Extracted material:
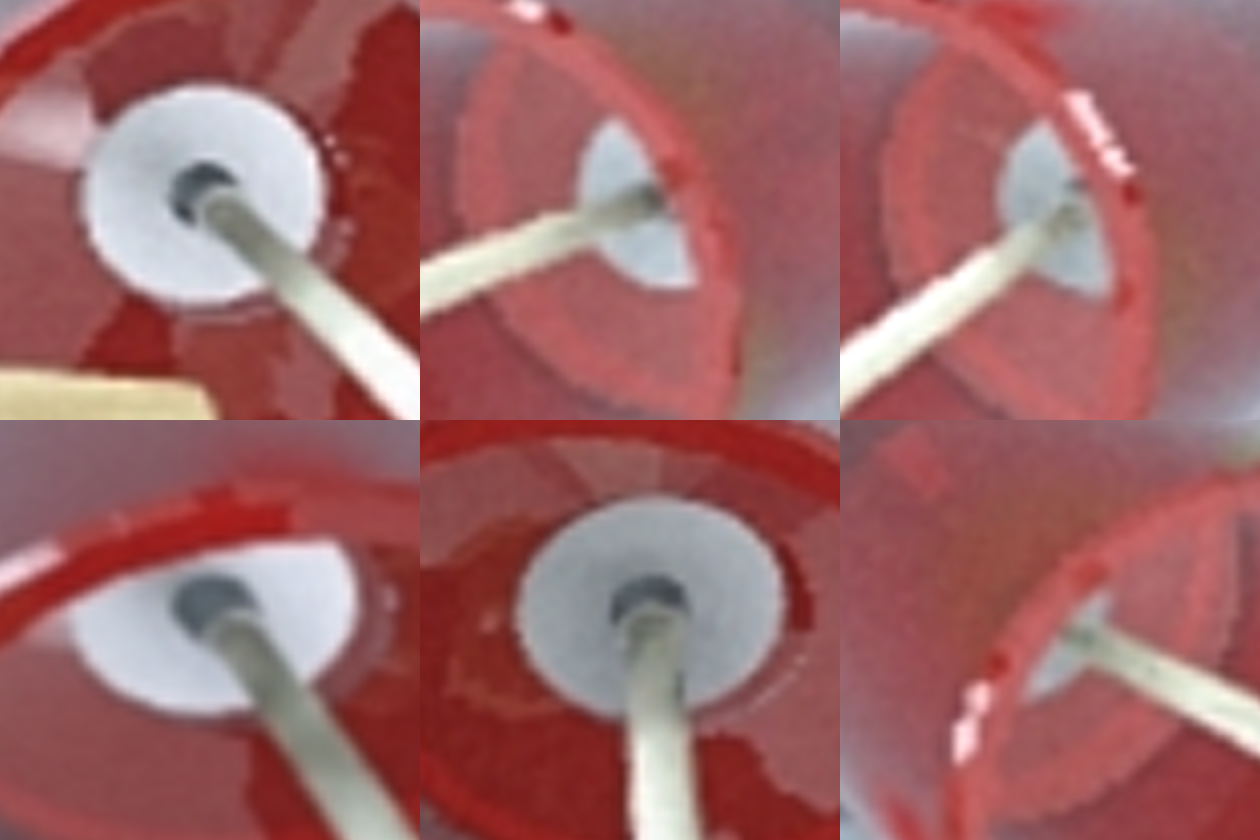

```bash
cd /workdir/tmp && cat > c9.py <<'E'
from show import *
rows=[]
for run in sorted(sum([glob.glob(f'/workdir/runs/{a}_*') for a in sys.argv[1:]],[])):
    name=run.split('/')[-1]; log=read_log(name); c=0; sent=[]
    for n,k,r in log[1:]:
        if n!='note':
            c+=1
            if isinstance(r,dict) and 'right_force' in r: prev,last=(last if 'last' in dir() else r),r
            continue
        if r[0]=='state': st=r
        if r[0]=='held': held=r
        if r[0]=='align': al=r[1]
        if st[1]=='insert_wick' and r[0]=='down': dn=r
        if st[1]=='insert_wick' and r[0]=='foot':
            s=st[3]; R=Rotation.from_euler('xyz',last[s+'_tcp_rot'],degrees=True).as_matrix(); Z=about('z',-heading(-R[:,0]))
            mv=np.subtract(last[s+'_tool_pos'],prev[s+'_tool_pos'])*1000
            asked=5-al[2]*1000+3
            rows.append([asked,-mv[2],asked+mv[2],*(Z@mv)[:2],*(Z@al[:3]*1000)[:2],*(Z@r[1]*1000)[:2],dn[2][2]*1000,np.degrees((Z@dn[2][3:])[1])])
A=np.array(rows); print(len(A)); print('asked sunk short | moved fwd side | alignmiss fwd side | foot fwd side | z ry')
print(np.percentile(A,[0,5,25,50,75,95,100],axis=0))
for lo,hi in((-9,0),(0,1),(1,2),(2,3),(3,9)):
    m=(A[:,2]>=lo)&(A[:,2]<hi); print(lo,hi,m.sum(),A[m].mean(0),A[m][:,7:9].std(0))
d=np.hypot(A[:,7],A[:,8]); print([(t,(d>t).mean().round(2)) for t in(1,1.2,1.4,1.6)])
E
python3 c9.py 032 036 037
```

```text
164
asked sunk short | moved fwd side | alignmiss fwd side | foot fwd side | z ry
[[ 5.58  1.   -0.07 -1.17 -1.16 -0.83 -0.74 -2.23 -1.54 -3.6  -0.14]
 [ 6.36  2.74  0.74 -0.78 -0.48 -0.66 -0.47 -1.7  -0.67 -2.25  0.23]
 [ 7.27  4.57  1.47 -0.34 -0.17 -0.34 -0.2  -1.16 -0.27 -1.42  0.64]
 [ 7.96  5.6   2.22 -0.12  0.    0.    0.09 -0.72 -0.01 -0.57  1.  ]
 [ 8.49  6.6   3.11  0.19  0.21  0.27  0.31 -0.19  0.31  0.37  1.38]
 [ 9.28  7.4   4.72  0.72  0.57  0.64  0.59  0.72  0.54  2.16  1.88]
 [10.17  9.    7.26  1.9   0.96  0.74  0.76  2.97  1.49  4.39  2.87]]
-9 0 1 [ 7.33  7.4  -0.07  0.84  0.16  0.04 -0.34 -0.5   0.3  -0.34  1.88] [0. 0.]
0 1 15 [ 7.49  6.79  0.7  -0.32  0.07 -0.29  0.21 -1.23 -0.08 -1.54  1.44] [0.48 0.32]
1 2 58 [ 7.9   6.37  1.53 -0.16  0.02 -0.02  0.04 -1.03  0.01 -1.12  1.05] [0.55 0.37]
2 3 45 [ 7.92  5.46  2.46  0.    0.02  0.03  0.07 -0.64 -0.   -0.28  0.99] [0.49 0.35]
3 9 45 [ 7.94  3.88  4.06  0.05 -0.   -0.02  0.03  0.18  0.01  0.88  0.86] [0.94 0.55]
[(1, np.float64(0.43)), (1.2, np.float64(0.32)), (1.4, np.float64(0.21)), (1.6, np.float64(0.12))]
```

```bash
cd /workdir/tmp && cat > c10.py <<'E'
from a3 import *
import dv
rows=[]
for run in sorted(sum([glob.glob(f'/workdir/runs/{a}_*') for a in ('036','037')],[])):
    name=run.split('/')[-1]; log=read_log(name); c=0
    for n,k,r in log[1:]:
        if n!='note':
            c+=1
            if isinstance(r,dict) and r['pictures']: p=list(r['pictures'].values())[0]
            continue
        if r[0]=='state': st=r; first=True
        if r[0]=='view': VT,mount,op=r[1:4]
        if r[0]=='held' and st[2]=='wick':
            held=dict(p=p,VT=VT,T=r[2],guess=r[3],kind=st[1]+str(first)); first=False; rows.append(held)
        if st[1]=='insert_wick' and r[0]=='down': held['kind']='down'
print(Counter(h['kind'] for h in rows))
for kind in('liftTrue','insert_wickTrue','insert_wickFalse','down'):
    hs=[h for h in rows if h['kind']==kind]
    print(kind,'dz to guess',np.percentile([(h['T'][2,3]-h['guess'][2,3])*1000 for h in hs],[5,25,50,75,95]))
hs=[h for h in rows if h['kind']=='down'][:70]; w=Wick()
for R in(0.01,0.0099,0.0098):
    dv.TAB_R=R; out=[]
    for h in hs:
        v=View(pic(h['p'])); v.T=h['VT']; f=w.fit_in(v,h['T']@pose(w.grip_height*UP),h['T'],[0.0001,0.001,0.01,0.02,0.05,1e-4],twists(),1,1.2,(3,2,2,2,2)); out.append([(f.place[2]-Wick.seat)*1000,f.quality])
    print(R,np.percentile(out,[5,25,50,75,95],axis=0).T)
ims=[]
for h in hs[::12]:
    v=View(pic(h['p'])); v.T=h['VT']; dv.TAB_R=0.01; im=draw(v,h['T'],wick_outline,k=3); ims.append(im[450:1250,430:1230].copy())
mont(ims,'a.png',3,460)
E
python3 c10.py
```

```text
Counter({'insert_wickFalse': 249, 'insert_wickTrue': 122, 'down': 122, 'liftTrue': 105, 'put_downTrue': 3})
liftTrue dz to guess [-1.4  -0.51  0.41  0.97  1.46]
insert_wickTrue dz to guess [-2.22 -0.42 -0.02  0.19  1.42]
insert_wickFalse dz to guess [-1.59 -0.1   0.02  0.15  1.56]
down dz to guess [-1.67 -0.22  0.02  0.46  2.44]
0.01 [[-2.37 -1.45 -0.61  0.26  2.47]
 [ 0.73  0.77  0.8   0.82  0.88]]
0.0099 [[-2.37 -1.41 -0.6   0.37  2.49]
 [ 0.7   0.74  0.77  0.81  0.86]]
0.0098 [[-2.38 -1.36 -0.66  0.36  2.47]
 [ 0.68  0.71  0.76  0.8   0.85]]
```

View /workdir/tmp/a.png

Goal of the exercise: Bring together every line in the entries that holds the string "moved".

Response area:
A=np.array(rows); print(len(A)); print('asked sunk short | moved fwd side | alignmiss fwd side | foot fwd side | z ry')
asked sunk short | moved fwd side | alignmiss fwd side | foot fwd side | z ry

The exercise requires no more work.